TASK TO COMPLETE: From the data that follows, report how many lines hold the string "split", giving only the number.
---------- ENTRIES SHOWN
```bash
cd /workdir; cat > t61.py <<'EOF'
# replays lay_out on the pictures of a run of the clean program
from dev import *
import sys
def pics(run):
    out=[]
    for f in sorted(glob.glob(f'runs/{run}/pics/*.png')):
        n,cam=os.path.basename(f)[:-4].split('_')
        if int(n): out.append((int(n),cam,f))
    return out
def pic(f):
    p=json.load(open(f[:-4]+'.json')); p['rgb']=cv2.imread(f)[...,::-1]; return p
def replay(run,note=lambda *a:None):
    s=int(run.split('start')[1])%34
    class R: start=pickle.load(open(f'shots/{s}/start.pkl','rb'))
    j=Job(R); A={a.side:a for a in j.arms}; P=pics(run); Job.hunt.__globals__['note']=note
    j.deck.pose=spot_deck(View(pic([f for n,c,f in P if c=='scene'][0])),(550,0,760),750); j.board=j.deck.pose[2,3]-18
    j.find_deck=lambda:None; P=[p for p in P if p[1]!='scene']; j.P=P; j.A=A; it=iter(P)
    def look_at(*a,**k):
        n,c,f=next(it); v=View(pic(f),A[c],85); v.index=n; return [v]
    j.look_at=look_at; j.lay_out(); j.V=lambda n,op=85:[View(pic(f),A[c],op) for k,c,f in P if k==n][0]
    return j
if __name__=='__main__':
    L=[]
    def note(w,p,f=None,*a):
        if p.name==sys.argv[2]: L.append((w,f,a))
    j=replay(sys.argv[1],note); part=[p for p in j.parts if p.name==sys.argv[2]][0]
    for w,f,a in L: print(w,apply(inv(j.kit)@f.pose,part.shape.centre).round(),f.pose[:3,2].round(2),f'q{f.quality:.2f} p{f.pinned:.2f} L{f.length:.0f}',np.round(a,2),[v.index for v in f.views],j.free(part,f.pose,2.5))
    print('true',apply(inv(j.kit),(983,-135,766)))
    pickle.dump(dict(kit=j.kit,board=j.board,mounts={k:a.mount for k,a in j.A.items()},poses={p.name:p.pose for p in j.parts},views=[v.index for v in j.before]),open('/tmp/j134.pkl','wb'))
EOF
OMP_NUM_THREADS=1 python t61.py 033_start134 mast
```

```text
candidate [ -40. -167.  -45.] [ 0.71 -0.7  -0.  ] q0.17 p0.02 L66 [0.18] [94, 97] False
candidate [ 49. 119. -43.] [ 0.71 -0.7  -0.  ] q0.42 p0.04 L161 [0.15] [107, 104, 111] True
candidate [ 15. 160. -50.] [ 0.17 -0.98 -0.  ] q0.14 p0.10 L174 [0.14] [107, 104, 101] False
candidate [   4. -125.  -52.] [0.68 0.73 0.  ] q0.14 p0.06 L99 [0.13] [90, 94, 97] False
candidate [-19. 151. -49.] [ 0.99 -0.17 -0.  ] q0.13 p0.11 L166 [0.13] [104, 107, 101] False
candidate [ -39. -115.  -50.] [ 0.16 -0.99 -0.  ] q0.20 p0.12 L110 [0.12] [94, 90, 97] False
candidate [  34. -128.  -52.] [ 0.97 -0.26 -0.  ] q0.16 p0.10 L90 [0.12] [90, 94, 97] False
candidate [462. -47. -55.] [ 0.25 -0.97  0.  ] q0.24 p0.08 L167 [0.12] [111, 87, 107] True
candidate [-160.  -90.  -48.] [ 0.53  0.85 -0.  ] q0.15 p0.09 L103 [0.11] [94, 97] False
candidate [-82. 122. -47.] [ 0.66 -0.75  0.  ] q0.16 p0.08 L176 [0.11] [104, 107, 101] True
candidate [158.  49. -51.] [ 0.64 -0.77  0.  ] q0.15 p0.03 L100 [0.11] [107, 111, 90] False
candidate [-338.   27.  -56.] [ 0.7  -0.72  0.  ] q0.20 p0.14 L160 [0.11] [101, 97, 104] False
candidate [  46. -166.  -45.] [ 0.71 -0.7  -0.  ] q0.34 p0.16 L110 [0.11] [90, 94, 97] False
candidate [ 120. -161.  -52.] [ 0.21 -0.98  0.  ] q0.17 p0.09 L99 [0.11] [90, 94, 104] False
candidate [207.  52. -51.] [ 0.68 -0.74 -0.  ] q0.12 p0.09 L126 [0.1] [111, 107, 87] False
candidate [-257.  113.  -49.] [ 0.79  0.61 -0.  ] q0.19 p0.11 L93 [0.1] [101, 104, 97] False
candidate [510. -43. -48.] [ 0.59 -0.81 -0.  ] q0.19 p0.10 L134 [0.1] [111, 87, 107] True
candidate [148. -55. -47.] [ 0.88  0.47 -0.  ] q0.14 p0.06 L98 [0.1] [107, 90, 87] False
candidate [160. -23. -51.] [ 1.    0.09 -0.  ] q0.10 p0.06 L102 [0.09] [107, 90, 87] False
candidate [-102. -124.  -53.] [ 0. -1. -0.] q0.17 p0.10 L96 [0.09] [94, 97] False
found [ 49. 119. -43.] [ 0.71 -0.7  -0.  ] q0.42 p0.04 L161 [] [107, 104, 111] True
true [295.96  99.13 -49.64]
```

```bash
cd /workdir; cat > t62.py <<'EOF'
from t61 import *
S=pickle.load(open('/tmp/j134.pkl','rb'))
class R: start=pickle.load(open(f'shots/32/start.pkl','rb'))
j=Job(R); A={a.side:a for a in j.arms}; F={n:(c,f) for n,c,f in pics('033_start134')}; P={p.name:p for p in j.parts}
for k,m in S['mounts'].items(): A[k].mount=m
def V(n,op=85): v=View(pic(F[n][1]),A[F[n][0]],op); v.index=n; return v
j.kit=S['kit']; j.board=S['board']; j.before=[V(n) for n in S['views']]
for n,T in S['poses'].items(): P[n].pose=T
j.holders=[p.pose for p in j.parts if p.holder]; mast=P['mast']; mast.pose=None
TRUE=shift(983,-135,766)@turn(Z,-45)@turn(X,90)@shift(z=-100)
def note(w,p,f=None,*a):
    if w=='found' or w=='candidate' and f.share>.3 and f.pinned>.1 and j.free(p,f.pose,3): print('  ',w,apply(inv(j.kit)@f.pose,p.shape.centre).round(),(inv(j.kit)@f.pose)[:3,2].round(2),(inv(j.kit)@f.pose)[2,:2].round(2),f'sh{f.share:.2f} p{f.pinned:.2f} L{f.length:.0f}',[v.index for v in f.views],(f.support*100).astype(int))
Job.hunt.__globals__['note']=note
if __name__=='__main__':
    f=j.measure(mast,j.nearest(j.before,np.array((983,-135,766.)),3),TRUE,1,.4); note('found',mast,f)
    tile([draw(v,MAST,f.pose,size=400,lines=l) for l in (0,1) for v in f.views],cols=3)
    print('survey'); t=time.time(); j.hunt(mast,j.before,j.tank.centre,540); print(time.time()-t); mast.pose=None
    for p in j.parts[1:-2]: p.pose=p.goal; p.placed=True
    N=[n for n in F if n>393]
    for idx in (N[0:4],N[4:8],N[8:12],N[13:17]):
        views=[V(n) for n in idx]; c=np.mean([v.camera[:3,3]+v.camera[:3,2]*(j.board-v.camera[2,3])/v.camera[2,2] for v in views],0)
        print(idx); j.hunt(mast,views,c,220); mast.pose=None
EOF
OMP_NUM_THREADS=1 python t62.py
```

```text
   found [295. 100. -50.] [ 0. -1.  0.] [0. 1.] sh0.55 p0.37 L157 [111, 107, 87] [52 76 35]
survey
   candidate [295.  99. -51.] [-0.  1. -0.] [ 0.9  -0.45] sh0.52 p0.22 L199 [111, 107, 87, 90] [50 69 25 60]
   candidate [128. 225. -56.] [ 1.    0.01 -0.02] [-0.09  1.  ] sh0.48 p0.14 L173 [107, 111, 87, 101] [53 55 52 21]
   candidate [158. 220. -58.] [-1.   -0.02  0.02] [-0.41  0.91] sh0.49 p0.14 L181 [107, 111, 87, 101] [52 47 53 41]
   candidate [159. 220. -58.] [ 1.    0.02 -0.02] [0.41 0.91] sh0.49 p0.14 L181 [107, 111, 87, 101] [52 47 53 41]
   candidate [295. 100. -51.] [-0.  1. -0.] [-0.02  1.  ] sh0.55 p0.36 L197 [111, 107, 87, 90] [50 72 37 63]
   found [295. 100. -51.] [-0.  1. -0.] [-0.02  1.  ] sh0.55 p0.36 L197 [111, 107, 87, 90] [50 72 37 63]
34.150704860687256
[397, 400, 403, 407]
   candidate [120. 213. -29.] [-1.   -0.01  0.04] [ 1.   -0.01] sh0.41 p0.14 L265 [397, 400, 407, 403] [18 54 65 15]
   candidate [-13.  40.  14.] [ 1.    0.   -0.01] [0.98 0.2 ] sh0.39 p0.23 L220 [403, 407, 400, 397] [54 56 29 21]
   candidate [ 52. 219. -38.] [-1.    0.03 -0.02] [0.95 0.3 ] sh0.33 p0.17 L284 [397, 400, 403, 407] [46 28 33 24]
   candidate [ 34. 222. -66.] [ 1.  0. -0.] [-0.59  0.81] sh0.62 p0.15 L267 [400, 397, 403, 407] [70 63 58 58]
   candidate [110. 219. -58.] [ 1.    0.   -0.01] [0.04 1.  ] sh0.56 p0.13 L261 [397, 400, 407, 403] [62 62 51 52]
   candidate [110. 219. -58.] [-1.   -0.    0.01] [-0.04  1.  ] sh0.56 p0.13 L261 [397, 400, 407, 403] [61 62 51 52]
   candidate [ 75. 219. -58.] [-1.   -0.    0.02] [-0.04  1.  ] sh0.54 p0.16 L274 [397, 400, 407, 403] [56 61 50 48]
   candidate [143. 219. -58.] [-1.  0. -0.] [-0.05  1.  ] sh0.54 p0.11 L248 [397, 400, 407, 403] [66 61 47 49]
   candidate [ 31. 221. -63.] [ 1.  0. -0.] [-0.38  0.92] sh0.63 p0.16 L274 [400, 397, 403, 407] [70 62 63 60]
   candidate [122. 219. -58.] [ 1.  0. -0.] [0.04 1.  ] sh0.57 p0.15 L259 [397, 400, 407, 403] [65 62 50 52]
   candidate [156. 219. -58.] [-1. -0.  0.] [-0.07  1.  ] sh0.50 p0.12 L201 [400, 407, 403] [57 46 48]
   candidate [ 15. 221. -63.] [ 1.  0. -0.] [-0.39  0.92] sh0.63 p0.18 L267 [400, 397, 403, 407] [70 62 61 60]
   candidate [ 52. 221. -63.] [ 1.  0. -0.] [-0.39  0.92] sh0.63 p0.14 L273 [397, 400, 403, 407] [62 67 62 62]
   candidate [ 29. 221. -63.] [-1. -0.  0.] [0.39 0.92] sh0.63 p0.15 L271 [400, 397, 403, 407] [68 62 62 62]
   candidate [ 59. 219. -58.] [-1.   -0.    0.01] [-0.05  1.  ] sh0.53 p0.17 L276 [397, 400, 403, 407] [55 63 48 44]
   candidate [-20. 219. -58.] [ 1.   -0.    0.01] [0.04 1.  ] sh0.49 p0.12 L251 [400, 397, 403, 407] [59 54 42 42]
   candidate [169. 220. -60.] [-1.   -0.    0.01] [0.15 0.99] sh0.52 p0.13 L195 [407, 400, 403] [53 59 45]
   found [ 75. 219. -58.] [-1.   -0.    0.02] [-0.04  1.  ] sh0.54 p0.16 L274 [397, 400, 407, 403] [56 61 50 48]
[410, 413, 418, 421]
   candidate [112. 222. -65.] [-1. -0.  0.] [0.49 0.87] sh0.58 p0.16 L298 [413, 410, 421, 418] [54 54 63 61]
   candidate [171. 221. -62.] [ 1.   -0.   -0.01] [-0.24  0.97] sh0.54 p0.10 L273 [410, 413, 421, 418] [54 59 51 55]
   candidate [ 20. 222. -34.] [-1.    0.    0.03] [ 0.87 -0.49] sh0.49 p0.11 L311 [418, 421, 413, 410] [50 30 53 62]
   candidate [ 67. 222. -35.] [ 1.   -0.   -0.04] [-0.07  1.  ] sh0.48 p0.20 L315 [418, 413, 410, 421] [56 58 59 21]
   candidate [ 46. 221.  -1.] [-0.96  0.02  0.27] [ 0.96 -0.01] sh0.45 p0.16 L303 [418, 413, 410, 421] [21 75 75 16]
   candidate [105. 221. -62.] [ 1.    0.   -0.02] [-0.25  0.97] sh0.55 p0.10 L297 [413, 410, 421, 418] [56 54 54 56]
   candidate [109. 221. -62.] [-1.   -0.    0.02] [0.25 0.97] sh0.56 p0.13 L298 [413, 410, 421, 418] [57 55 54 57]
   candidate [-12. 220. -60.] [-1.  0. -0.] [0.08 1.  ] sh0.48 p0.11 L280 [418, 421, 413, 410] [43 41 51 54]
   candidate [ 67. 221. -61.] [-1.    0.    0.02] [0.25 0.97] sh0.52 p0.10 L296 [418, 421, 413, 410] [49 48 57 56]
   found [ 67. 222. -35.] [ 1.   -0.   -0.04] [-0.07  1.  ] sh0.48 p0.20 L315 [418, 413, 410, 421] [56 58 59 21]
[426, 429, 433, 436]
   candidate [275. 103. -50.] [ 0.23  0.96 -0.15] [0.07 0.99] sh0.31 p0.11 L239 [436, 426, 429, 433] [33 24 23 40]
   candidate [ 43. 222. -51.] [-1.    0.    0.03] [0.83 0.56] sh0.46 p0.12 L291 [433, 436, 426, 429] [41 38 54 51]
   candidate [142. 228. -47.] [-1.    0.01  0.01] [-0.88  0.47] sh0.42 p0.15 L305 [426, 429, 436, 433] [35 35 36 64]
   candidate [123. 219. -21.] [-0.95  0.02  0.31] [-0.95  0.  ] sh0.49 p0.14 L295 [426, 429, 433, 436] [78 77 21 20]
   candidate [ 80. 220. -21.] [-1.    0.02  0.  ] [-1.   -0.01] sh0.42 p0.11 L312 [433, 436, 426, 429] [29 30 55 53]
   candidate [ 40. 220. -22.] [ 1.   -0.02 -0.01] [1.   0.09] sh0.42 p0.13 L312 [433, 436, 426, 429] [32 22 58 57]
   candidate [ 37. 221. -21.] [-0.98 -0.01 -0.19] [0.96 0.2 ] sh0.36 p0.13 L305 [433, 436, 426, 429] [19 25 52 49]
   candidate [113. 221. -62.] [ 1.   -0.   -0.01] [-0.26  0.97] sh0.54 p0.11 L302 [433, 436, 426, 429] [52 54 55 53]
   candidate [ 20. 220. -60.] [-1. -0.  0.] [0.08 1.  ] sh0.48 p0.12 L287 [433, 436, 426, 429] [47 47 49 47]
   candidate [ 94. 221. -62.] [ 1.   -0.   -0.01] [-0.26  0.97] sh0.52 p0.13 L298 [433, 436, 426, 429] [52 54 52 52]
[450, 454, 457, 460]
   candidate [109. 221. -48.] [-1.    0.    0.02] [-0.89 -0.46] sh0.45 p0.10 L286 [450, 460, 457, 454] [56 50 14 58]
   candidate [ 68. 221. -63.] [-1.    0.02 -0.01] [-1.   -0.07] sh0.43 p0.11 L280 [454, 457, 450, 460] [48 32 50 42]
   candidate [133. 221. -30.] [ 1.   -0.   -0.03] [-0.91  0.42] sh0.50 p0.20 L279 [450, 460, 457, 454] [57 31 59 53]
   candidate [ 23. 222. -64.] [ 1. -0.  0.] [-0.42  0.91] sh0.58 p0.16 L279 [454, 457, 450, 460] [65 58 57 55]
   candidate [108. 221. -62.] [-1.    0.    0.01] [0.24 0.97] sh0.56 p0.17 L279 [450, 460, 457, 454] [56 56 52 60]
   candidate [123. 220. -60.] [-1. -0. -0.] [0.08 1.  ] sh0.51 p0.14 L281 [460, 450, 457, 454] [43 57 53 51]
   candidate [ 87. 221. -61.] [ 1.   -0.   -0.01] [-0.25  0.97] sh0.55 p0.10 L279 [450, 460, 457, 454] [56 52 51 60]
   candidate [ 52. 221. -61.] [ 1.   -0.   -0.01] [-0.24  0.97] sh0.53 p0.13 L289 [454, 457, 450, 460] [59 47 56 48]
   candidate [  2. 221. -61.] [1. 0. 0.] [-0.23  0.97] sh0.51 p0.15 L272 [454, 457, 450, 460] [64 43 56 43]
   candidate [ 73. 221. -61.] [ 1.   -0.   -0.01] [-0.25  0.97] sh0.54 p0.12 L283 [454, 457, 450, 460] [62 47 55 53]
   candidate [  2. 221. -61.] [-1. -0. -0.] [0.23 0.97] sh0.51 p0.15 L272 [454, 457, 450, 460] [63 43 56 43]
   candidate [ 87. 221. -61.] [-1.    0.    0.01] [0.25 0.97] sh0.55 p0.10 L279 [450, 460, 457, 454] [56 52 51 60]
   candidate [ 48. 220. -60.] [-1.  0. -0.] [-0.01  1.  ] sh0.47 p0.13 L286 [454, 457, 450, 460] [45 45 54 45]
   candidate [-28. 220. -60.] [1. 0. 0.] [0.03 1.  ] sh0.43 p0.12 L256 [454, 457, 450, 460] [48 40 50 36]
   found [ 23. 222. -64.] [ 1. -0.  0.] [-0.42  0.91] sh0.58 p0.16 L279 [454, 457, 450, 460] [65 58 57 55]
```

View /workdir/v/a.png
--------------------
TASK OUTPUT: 2